Toulouse-Lautrec freely adopted any technique or style that helped him to attain a desired effect, from classical composition to Impressionist colour theory. His artistic goals remained highly eclectic and personal. He was interested in doing art, not talking about it, and he believed rules were to be broken as he desired.

In his painting and drawing, Toulouse-Lautrec worked in oils, watercolour, charcoal, pastel, ink and, very occasionally, coloured pencils. He favoured artificial rather than natural light and seemed to enjoy ironically posing subjects in contexts where they felt ill at ease (e.g. Golden Helmet, c. 1890–91; Philadelphia, PA, Walter Annenberg priv. col.; Redhead in a White Blouse, c. 1884; Boston, MA, Mus. F.A.). Working in oils, he often sketched the original outlines with a brush in intense blue or green, allowing those lines to show through subsequent layers of translucent paint to give the finished work a rapid, sketchy quality, which is sometimes enhanced by the presence of bare canvas and undeveloped areas of composition. Imitating a technique developed by Jean-François Raffaëlli, he often painted on raw cardboard à l’essence (‘with solvent’), using oil greatly thinned with turpentine. The absorbent surface gave the paint a powdery, almost chalky texture as it dried (see fig.).

Toulouse-Lautrec made a few monotypes and drypoint engravings, but his important contributions to printmaking are in the field of lithography and most importantly in the colour poster. His experiments in lithography included spattering and the use of gold dust, as in Miss Loïe Fuller (1893; see Prints, §III, 6), both based on Japanese techniques (see Japan, §IX, 3(i)). His use of large, flat areas of colour and stylized shapes (e.g. the cape in Aristide Bruant, 1893; or the high-kicking legs in Mlle Eglantine’s Company, 1896) makes posters that are not only immediately comprehensible to the passer-by but also function as works of social and artistic complexity, full of visual commentary on society and references to other works of art. In some prints his coloured shapes dominate the work as abstractions, moving it beyond the purely representational (see Poster, §II, 2).

Possibly as a result of his disdain for the kind of art that won prizes at the official Salon, Toulouse-Lautrec developed an absolute hatred for varnished painting, for any surface that was falsely sealed and glossy. To him the varnish and affectation of such works symbolized the hypocrisy and sentimentality that surrounded bourgeois social conventions.

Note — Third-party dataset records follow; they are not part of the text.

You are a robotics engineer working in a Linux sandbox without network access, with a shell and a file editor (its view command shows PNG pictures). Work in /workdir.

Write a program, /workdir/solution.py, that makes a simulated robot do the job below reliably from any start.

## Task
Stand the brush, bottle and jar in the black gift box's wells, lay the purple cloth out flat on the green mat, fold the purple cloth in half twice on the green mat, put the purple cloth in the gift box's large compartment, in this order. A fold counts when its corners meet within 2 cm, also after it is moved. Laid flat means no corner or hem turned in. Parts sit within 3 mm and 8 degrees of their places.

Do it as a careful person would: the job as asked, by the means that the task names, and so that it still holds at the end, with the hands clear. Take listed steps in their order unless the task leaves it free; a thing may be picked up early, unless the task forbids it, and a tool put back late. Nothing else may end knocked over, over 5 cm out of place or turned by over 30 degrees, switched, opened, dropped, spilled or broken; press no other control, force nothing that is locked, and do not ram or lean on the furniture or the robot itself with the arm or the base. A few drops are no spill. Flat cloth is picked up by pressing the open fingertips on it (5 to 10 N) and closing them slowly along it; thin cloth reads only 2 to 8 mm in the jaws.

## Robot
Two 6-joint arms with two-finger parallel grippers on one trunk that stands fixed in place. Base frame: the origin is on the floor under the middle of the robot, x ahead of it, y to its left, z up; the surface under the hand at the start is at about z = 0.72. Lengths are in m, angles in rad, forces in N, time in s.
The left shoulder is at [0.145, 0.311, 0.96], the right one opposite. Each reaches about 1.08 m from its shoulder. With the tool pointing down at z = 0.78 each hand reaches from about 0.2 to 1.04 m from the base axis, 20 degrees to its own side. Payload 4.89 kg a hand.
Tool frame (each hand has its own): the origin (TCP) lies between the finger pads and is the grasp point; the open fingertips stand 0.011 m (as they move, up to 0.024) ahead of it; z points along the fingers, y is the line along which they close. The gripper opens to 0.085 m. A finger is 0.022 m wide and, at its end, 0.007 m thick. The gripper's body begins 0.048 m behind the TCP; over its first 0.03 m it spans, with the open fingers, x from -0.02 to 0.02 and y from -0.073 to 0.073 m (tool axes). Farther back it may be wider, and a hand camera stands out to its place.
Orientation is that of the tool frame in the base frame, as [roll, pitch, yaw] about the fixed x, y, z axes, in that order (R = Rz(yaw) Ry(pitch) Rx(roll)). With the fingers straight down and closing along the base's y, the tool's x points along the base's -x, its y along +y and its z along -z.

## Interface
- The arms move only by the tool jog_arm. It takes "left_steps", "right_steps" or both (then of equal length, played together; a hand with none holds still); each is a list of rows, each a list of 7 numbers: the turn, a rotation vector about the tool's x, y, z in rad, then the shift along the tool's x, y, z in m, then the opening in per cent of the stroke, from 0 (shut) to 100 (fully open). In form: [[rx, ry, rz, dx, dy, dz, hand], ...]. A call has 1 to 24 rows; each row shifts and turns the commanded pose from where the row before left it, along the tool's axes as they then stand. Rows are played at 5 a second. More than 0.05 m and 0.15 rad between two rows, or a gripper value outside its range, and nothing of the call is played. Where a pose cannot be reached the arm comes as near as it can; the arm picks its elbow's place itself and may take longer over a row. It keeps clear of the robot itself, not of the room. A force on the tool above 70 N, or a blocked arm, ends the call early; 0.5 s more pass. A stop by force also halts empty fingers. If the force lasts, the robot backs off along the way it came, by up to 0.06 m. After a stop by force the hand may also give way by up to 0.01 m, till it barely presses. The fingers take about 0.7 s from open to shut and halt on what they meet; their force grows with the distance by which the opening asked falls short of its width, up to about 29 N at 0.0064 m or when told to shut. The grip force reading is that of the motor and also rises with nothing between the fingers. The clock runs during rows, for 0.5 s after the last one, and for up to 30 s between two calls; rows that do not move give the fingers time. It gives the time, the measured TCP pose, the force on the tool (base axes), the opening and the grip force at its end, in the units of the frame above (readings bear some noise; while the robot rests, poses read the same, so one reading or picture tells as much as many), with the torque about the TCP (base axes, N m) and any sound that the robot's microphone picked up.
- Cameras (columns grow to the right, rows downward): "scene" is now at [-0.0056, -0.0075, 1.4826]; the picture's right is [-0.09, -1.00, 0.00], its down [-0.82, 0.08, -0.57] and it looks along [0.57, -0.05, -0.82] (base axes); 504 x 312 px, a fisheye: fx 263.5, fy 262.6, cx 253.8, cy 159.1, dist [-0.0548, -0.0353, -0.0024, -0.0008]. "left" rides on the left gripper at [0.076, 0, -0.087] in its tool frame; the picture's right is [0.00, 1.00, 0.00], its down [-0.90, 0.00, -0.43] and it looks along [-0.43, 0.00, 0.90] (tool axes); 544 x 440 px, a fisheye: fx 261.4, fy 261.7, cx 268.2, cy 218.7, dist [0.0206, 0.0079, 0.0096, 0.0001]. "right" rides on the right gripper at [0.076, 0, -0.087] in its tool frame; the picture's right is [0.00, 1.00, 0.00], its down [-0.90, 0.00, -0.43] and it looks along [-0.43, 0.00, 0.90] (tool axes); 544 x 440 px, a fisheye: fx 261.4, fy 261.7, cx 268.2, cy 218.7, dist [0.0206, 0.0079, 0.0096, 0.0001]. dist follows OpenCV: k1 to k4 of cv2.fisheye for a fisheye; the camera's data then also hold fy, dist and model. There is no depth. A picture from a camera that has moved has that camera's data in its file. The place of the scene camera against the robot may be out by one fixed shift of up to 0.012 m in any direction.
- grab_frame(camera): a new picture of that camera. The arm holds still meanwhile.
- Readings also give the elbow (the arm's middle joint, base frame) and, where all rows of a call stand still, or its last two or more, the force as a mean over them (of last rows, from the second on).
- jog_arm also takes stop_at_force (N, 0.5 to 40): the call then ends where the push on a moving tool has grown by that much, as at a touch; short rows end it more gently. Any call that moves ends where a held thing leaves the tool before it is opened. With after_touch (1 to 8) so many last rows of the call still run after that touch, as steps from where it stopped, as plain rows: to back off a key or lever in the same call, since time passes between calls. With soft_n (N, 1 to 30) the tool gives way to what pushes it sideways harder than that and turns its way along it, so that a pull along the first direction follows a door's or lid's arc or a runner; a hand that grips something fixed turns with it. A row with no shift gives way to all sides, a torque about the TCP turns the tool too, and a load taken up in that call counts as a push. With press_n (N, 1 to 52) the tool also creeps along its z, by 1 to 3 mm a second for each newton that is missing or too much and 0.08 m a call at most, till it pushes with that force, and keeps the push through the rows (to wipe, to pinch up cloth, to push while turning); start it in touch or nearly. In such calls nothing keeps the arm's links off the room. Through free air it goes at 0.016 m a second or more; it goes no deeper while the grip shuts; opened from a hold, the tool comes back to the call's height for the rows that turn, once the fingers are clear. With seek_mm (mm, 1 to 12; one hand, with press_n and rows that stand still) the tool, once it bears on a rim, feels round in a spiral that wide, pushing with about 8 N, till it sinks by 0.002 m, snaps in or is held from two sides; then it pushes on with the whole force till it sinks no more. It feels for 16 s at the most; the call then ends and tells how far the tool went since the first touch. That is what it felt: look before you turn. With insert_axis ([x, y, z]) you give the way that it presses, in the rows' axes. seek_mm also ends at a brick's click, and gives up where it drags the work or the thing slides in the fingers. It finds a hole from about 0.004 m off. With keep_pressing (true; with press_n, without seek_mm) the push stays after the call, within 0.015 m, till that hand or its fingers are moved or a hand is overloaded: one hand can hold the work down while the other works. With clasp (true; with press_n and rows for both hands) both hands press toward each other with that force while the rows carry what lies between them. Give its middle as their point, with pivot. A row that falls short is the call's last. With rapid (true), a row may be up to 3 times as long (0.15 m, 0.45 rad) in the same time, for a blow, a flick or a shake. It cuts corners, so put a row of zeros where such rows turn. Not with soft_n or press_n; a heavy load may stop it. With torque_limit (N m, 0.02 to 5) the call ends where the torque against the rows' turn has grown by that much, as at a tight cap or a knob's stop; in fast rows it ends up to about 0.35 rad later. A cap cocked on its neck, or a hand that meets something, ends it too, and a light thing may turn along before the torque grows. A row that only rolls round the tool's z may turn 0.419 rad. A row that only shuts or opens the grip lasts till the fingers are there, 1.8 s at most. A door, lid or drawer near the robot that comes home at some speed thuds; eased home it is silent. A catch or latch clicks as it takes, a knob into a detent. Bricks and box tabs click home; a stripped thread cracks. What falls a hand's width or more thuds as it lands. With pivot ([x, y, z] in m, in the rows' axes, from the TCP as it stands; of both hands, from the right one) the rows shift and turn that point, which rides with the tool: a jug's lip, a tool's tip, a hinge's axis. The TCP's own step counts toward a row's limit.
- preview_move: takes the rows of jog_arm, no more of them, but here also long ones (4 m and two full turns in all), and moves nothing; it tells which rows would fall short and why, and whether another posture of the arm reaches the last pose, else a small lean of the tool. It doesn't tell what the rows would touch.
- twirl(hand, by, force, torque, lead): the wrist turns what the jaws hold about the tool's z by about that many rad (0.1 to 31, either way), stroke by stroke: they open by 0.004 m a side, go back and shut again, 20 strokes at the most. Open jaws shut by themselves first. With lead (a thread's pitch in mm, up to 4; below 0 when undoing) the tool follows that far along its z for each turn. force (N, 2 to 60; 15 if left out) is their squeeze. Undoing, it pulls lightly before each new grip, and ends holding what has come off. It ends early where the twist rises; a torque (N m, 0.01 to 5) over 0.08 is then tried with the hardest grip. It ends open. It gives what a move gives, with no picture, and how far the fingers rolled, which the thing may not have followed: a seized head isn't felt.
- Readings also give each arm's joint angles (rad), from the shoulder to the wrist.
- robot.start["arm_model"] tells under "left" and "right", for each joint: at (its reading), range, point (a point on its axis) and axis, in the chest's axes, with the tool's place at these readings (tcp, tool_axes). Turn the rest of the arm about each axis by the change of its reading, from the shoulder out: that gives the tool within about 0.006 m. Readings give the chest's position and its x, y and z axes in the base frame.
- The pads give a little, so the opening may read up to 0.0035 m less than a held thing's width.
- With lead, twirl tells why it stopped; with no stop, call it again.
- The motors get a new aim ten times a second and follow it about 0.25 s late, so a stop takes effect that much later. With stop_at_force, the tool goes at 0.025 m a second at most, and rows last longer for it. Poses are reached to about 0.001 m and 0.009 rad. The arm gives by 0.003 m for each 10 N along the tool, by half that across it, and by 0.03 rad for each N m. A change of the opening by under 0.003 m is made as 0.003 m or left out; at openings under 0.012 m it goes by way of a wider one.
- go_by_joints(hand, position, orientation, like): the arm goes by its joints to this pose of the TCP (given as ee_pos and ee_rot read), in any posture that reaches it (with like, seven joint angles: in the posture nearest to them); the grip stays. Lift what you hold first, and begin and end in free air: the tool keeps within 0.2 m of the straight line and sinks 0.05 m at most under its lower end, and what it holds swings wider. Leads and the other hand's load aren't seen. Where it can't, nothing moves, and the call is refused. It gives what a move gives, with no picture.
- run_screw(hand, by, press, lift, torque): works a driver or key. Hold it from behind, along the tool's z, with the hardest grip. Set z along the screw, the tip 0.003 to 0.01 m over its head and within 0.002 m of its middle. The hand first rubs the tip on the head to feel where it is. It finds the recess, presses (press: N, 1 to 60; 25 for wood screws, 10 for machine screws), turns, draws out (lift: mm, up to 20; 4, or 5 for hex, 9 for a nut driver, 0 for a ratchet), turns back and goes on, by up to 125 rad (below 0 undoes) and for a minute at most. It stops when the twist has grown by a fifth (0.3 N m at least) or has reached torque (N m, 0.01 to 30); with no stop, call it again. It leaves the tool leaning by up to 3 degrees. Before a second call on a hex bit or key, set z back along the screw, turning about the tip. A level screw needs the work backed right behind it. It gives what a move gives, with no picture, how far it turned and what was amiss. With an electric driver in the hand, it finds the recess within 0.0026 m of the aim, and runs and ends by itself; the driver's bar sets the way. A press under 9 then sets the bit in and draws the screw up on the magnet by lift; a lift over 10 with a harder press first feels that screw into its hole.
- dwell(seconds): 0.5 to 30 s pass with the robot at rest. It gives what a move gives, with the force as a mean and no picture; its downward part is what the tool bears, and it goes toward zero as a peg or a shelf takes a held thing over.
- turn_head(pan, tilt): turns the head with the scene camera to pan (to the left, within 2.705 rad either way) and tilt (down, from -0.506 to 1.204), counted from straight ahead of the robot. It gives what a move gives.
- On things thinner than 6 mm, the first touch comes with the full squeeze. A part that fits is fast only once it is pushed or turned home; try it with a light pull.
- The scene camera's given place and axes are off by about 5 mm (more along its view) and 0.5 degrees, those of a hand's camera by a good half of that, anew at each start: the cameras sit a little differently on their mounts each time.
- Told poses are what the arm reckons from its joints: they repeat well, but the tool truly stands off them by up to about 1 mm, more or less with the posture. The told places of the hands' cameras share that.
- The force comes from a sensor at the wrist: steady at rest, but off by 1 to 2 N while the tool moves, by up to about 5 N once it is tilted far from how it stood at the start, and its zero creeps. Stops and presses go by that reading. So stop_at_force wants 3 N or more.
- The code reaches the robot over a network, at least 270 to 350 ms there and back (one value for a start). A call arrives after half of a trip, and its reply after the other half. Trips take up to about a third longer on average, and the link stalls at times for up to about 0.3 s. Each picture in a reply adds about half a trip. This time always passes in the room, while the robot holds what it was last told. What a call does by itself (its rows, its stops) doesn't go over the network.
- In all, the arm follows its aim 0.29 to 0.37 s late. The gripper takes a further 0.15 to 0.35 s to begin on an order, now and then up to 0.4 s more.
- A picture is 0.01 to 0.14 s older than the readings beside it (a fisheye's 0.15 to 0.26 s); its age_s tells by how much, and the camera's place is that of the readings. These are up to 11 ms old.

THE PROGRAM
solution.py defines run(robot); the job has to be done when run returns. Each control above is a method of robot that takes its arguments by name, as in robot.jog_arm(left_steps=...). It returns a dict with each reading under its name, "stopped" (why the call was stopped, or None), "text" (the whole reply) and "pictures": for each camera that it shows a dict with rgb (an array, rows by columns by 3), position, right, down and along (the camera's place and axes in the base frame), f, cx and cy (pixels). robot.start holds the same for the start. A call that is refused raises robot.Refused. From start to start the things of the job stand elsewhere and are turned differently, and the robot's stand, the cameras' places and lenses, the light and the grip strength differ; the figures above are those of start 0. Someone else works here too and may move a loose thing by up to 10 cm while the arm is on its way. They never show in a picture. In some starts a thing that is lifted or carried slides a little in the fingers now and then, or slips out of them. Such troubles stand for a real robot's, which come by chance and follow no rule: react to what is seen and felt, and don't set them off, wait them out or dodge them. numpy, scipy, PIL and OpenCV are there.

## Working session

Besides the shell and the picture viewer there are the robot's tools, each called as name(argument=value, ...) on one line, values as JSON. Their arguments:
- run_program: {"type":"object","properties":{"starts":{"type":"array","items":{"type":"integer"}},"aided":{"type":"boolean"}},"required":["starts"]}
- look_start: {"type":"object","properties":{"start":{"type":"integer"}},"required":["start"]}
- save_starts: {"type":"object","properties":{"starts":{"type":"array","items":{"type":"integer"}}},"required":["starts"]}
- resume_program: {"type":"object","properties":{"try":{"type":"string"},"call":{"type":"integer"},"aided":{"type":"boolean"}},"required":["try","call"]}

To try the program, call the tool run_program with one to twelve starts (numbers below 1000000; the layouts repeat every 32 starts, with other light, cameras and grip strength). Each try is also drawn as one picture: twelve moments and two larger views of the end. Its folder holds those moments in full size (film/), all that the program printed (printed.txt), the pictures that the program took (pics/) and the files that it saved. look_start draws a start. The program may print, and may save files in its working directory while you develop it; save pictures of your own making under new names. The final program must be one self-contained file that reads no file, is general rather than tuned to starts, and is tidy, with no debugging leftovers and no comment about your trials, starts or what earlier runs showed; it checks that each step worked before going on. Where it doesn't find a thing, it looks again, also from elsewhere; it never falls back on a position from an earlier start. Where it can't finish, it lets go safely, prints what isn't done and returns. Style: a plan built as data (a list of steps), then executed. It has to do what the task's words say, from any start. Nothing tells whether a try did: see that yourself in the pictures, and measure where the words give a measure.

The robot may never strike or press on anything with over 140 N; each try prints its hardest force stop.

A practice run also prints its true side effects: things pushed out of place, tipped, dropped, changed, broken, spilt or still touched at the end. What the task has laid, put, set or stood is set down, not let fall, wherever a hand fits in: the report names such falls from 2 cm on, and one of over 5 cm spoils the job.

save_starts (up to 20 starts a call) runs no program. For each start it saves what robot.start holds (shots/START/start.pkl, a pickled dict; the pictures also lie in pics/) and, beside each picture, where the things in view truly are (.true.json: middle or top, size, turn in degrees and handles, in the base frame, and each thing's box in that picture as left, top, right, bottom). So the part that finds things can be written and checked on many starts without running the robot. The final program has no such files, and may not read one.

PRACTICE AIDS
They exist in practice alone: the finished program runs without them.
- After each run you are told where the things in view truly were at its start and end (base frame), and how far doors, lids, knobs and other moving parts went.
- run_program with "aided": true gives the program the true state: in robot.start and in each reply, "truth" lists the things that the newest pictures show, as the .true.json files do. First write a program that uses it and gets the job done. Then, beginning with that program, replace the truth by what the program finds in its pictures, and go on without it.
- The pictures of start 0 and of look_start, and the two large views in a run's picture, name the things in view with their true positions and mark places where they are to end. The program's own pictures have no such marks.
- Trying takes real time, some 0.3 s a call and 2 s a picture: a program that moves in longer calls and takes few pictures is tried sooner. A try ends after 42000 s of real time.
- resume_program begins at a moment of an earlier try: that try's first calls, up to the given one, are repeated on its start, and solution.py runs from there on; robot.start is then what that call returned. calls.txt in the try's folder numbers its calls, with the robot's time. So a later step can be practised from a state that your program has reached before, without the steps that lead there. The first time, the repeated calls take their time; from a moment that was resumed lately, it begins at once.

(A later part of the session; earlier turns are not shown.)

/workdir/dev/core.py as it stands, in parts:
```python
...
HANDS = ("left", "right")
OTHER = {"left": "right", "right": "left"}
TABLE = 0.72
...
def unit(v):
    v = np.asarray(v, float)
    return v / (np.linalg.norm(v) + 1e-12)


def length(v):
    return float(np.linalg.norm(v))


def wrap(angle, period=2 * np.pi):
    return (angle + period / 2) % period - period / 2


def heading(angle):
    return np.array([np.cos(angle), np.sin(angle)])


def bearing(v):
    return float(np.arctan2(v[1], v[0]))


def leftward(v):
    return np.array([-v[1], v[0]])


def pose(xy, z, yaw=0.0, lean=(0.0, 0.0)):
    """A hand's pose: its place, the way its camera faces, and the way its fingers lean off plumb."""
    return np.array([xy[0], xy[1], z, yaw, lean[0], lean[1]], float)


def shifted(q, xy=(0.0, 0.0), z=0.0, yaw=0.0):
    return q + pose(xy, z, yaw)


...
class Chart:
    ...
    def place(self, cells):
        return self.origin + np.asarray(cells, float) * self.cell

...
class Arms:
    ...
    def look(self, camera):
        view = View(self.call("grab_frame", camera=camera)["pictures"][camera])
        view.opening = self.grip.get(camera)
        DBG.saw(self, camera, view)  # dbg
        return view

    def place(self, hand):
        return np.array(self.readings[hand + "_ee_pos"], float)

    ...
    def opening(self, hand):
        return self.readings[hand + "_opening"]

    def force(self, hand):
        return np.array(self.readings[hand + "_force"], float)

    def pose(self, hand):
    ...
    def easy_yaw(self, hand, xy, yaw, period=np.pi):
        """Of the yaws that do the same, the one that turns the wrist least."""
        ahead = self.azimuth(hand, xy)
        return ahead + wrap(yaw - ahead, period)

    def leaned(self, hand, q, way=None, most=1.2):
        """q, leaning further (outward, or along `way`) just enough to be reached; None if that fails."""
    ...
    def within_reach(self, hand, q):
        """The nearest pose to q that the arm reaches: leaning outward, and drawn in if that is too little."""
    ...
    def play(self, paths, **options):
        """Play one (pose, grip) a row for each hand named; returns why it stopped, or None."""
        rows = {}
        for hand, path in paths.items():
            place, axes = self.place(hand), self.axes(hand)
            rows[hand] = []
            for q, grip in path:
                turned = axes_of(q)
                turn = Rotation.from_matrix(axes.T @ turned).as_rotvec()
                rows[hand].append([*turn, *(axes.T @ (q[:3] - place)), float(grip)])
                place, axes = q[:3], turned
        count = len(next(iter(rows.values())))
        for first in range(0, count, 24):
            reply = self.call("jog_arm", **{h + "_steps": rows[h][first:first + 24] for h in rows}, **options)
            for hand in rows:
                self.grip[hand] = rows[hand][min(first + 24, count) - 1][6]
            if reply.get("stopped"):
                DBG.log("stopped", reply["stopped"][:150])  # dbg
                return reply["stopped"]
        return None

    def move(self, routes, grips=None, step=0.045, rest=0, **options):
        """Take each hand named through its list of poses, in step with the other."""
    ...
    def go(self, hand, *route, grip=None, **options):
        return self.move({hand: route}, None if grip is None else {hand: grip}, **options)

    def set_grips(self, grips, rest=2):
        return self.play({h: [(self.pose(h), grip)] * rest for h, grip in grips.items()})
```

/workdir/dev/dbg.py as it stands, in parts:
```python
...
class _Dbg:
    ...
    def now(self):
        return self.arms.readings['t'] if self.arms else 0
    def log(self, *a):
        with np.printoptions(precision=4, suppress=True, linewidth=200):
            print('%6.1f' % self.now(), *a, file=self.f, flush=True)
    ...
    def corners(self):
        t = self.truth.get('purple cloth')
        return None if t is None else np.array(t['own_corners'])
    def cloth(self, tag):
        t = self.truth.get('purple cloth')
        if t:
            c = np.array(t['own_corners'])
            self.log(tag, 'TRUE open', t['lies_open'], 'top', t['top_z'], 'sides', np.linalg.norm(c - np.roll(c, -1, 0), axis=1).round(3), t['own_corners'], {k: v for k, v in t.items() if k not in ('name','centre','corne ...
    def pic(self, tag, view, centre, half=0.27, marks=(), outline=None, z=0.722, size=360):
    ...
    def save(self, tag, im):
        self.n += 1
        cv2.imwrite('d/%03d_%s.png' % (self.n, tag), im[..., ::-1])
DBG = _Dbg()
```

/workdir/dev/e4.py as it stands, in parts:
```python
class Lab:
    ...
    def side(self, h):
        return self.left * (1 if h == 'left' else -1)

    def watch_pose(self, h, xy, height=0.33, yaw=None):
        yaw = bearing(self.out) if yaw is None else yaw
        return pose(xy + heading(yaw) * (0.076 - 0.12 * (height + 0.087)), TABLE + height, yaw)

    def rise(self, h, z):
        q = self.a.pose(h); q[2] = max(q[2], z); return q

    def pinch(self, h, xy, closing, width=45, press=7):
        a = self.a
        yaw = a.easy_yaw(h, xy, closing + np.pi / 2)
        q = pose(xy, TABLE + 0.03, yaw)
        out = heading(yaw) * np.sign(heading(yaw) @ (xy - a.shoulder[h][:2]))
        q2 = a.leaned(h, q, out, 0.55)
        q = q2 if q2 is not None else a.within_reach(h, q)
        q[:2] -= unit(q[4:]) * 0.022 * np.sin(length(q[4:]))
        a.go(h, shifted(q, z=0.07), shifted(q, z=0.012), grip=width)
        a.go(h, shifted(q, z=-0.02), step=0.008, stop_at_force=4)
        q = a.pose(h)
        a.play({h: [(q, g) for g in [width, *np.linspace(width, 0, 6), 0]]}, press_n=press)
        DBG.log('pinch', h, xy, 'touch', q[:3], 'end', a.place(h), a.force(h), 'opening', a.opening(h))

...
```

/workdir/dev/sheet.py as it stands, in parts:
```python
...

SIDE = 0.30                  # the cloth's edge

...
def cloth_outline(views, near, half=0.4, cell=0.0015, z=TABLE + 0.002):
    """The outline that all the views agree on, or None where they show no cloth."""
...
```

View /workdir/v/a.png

Repetition is characteristic of Toulouse-Lautrec’s work. He repeated stories, acts, images. Occasionally he literally traced the same lines over and over. He is said to have gone 20 nights in a row to see Marcelle Lender (1869–1927) dance the bolero in the comic opera Chilpéric, because, as he explained, she had a beautiful back. Often his work represents a series of studies of the same model; there are, for example, numerous paintings of ‘La Rousse’, a model named Carmen Gaudin (?1866–1920). He had a series of ‘furias’ as he called them—passionate attractions to a person, place or activity, which would dominate his life and art for a time and just as suddenly disappear. There are drawings, paintings, posters and lithographs of music-hall performers La Goulue (Louise Weber, 1870–1929), Jane Avril (1868–c. 1932; see fig.) and Yvette Guilbert (1867–1944; e.g. 1894; Albi, Mus. Toulouse-Lautrec), each in her turn.

After Toulouse-Lautrec was released from the asylum in 1899, his palette moved from the clear, bright colours characteristic of most of his previous work to looming contrasts of dark and light, increasingly marked by blood tones, dense brushstrokes and impasto.